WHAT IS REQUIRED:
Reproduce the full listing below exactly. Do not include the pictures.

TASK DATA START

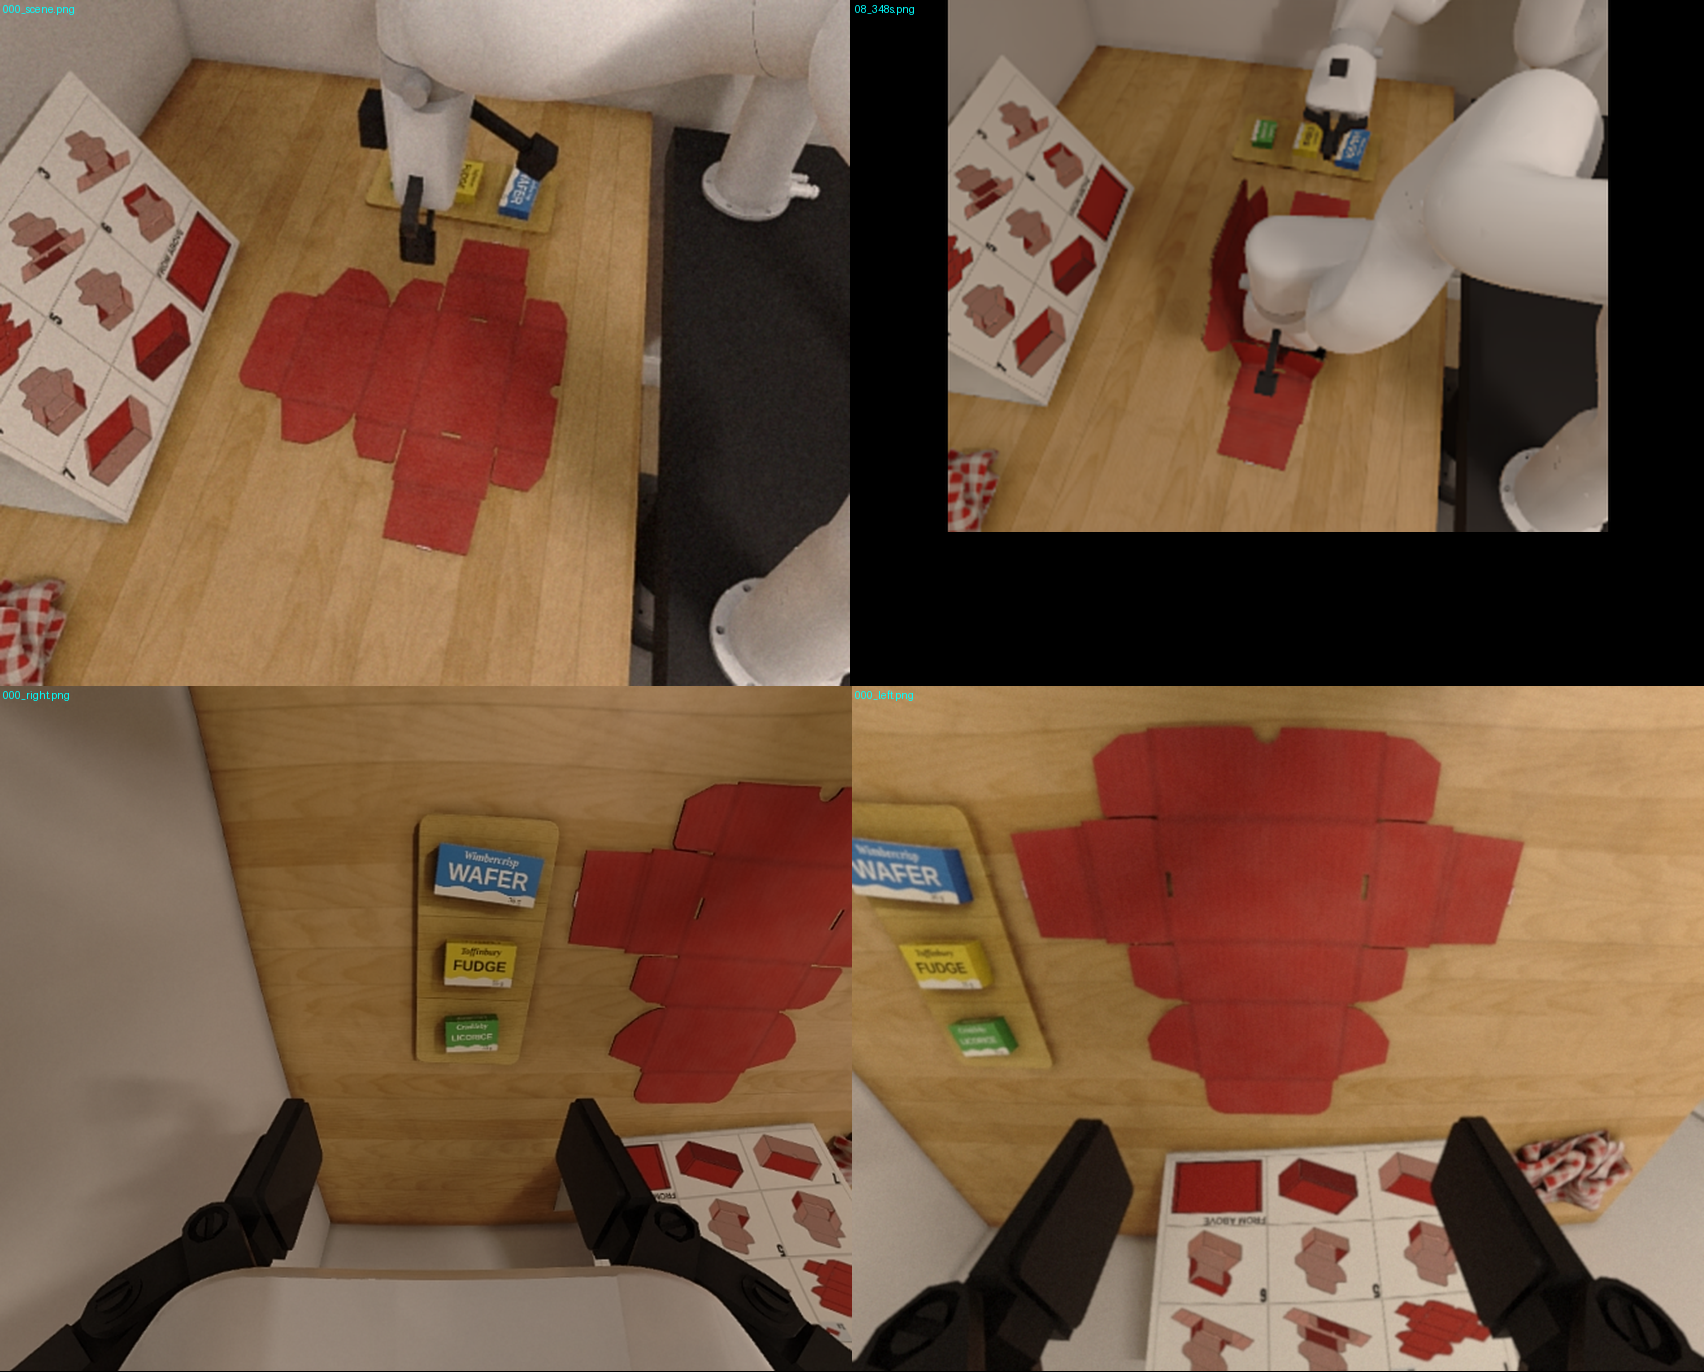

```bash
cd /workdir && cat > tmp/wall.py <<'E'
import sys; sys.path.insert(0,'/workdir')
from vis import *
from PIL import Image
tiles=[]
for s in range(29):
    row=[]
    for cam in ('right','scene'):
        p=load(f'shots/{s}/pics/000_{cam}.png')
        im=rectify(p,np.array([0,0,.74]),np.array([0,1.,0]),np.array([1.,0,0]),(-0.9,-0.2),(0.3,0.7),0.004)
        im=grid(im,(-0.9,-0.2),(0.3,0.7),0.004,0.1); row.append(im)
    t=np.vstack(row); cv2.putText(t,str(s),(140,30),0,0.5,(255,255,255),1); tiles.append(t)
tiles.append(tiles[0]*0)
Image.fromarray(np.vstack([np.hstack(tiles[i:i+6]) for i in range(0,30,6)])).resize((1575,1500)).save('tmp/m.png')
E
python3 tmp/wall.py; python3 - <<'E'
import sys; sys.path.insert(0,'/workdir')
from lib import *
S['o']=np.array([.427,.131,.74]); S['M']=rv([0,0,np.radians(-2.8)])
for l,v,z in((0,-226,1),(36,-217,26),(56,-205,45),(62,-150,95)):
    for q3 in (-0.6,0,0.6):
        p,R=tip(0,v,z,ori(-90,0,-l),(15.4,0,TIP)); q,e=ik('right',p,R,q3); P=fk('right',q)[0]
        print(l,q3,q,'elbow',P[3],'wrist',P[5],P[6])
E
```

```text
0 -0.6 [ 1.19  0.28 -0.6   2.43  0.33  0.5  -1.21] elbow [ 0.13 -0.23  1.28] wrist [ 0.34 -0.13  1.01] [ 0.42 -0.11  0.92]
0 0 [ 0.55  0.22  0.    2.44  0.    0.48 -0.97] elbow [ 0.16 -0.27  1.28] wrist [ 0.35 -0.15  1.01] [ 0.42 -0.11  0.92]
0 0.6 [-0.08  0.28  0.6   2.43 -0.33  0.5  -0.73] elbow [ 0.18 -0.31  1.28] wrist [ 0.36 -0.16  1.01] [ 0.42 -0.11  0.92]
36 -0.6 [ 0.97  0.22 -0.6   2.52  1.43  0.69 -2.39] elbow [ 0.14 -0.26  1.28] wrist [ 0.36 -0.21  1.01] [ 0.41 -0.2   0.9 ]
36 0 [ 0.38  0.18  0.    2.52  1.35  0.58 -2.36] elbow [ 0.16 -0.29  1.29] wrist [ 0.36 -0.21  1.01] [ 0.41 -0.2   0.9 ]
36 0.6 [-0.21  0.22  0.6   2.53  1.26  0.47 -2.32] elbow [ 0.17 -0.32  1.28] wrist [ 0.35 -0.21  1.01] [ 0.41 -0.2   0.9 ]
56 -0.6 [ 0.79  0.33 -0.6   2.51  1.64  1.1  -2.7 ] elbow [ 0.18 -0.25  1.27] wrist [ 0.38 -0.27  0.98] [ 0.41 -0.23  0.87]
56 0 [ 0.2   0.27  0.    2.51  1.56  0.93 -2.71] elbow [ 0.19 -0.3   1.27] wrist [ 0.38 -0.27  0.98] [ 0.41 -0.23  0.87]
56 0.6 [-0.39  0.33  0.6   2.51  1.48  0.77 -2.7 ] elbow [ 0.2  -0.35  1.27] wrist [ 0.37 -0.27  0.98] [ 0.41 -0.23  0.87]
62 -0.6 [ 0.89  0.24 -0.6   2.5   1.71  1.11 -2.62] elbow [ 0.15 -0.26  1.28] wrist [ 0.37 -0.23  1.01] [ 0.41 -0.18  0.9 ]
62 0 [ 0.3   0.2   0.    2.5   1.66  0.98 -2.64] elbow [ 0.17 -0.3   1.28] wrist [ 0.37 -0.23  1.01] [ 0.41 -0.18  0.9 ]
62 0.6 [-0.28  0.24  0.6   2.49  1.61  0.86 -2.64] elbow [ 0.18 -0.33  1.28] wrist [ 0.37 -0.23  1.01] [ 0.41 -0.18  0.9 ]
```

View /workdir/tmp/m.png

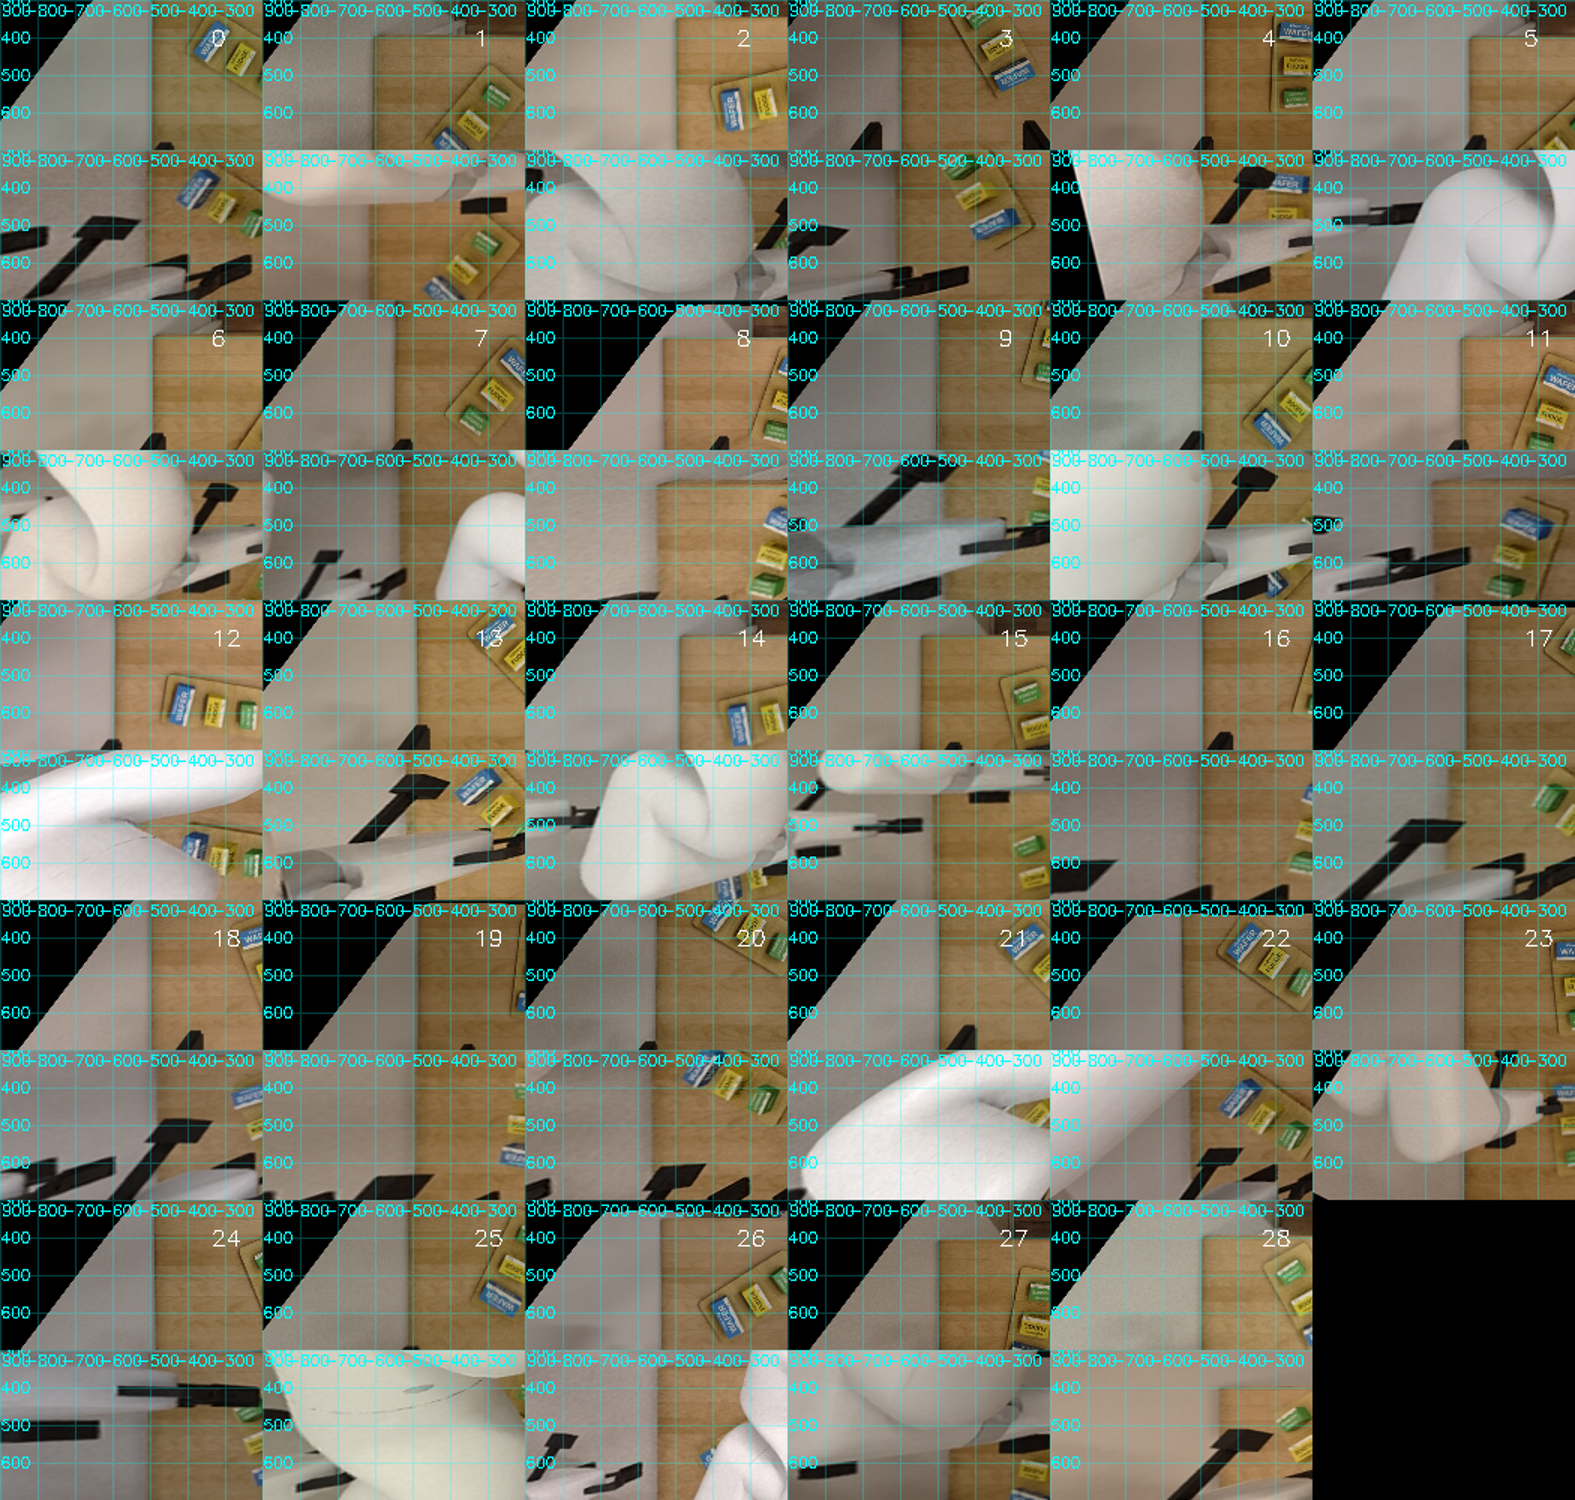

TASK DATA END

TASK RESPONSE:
```bash
cd /workdir && cat > tmp/wall.py <<'E'
import sys; sys.path.insert(0,'/workdir')
from vis import *
from PIL import Image
tiles=[]
for s in range(29):
    row=[]
    for cam in ('right','scene'):
        p=load(f'shots/{s}/pics/000_{cam}.png')
        im=rectify(p,np.array([0,0,.74]),np.array([0,1.,0]),np.array([1.,0,0]),(-0.9,-0.2),(0.3,0.7),0.004)
        im=grid(im,(-0.9,-0.2),(0.3,0.7),0.004,0.1); row.append(im)
    t=np.vstack(row); cv2.putText(t,str(s),(140,30),0,0.5,(255,255,255),1); tiles.append(t)
tiles.append(tiles[0]*0)
Image.fromarray(np.vstack([np.hstack(tiles[i:i+6]) for i in range(0,30,6)])).resize((1575,1500)).save('tmp/m.png')
E
python3 tmp/wall.py; python3 - <<'E'
import sys; sys.path.insert(0,'/workdir')
from lib import *
S['o']=np.array([.427,.131,.74]); S['M']=rv([0,0,np.radians(-2.8)])
for l,v,z in((0,-226,1),(36,-217,26),(56,-205,45),(62,-150,95)):
    for q3 in (-0.6,0,0.6):
        p,R=tip(0,v,z,ori(-90,0,-l),(15.4,0,TIP)); q,e=ik('right',p,R,q3); P=fk('right',q)[0]
        print(l,q3,q,'elbow',P[3],'wrist',P[5],P[6])
E
```

```text
0 -0.6 [ 1.19  0.28 -0.6   2.43  0.33  0.5  -1.21] elbow [ 0.13 -0.23  1.28] wrist [ 0.34 -0.13  1.01] [ 0.42 -0.11  0.92]
0 0 [ 0.55  0.22  0.    2.44  0.    0.48 -0.97] elbow [ 0.16 -0.27  1.28] wrist [ 0.35 -0.15  1.01] [ 0.42 -0.11  0.92]
0 0.6 [-0.08  0.28  0.6   2.43 -0.33  0.5  -0.73] elbow [ 0.18 -0.31  1.28] wrist [ 0.36 -0.16  1.01] [ 0.42 -0.11  0.92]
36 -0.6 [ 0.97  0.22 -0.6   2.52  1.43  0.69 -2.39] elbow [ 0.14 -0.26  1.28] wrist [ 0.36 -0.21  1.01] [ 0.41 -0.2   0.9 ]
36 0 [ 0.38  0.18  0.    2.52  1.35  0.58 -2.36] elbow [ 0.16 -0.29  1.29] wrist [ 0.36 -0.21  1.01] [ 0.41 -0.2   0.9 ]
36 0.6 [-0.21  0.22  0.6   2.53  1.26  0.47 -2.32] elbow [ 0.17 -0.32  1.28] wrist [ 0.35 -0.21  1.01] [ 0.41 -0.2   0.9 ]
56 -0.6 [ 0.79  0.33 -0.6   2.51  1.64  1.1  -2.7 ] elbow [ 0.18 -0.25  1.27] wrist [ 0.38 -0.27  0.98] [ 0.41 -0.23  0.87]
56 0 [ 0.2   0.27  0.    2.51  1.56  0.93 -2.71] elbow [ 0.19 -0.3   1.27] wrist [ 0.38 -0.27  0.98] [ 0.41 -0.23  0.87]
56 0.6 [-0.39  0.33  0.6   2.51  1.48  0.77 -2.7 ] elbow [ 0.2  -0.35  1.27] wrist [ 0.37 -0.27  0.98] [ 0.41 -0.23  0.87]
62 -0.6 [ 0.89  0.24 -0.6   2.5   1.71  1.11 -2.62] elbow [ 0.15 -0.26  1.28] wrist [ 0.37 -0.23  1.01] [ 0.41 -0.18  0.9 ]
62 0 [ 0.3   0.2   0.    2.5   1.66  0.98 -2.64] elbow [ 0.17 -0.3   1.28] wrist [ 0.37 -0.23  1.01] [ 0.41 -0.18  0.9 ]
62 0.6 [-0.28  0.24  0.6   2.49  1.61  0.86 -2.64] elbow [ 0.18 -0.33  1.28] wrist [ 0.37 -0.23  1.01] [ 0.41 -0.18  0.9 ]
```

View /workdir/tmp/m.png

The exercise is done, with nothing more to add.